いきがい


JAPANESE NATURALLY/ Mizue Sasaki

      生き甲斐

事務員:先生、最近いつも研究室にいらっしゃいますね。
 私:ええ、私にとって仕事が生き甲斐なの。

ikigai

Jimuin: Sensei, saikin itsumo kenkyuu-shitsu ni irasshaimasu ne.
Watashi: Ee, watashi ni totte shigoto ga ikigai na no.

Office employee: You're spending a lot of time in your office lately.
Me: Yes, well, I live for my job!

Ikigai refers to whatever it is in life that you feel is really worthwhile, whatever it is that makes you feel life is really worth living.
Yokohama National University has opened a new foreign students' center.
It is a three-story building with a basement and offices for the six members of staff, a CAI (computer-aided instruction) room, a word-processing room, and a lobby area that is bound to end up as the place where the foreign students congregate during their free time.
In addition to a room with a video screen and an electronic organ where films can be shown and concerts performed, part-time teachers have their own room and kitchen.
We often hear that compared with Westerners, Nihon-jin wa shigoto wo ikigai ni shite iru (The Japanese live for their work).
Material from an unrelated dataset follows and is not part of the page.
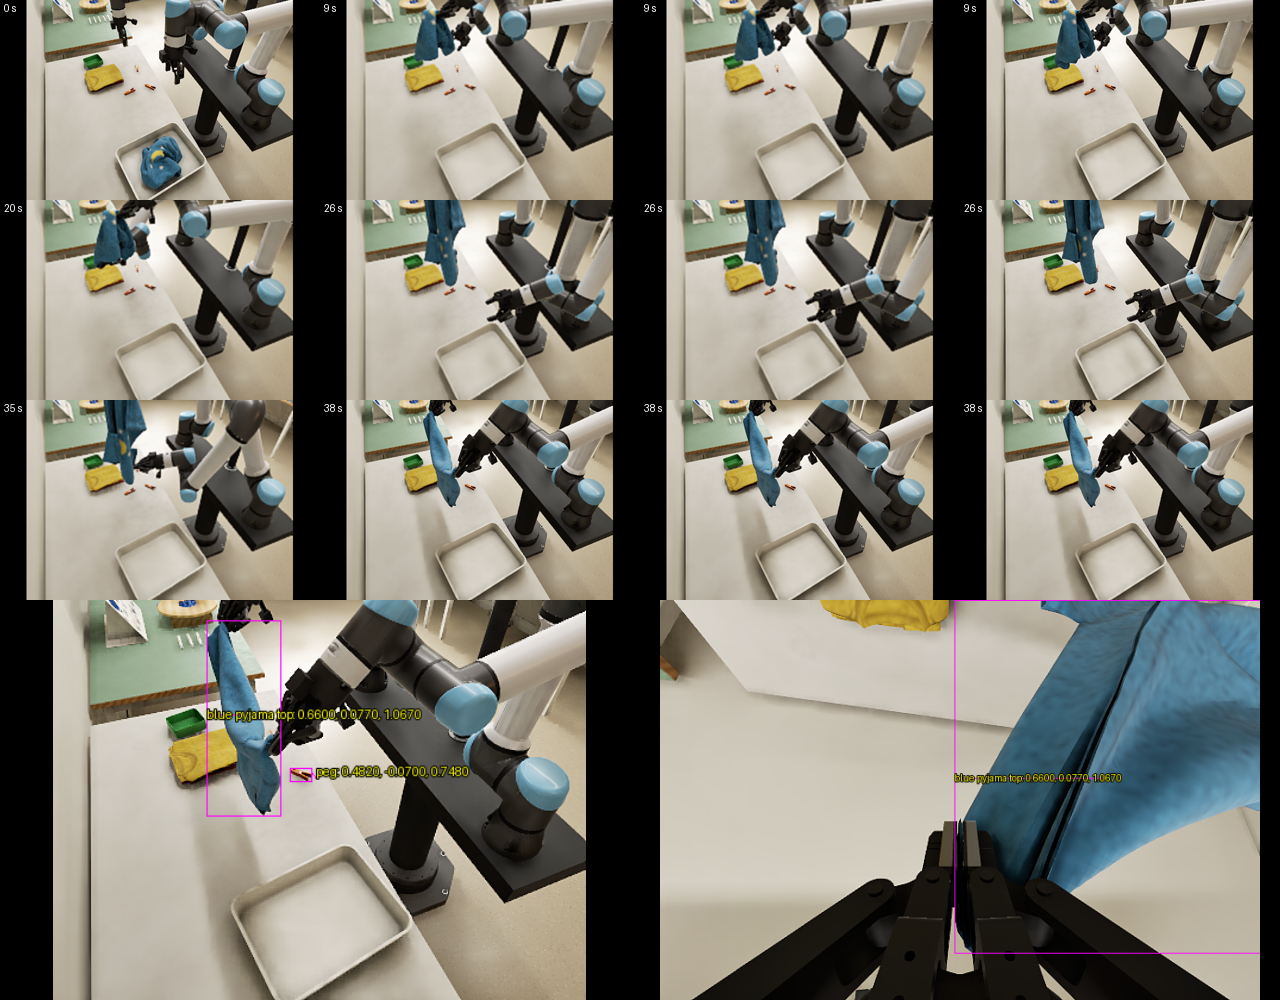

I am like that too. If I were asked Nani ga ikigai desu ka (What really makes life worthwhile for you?), I could say that I like to sit down with a nice cup of tea while listening to some of mv favorite music, but to be honest I feel most comfortable when I am either teaching a class or writing something.
I have an interesting survey here in which both Japanese and American cancer patients were asked what their definition of "well-being" was. The most popular American answer was, "Being able to live my own life." The most common Japanese answer, on the pther hand, was "Being able to work." Shigoto ga ikigai de, dooshite warui n' desu ka (What's wrong with living for your job?), one of the Japanese respondents wanted to know. There is obviously a difference in values here.
Similar expressions can be used when, for instance, you have done your best at work, your boss does not recognize how hard you have tried. In this case, you might say, Hataraki-gai ga nai (There's no point in working so hard). Or when, after you have spent a long time cooking dinner, and your husband comes home late saying, "Sorry, I'm not hungry; I ate on the way home," you might feel like saying, Sekkaku tsukutta no ni, tsukurigaiga nai (I do not know why I went to all that trouble; it was a waste of time making it).

The writer is a professor at Yokohama National University.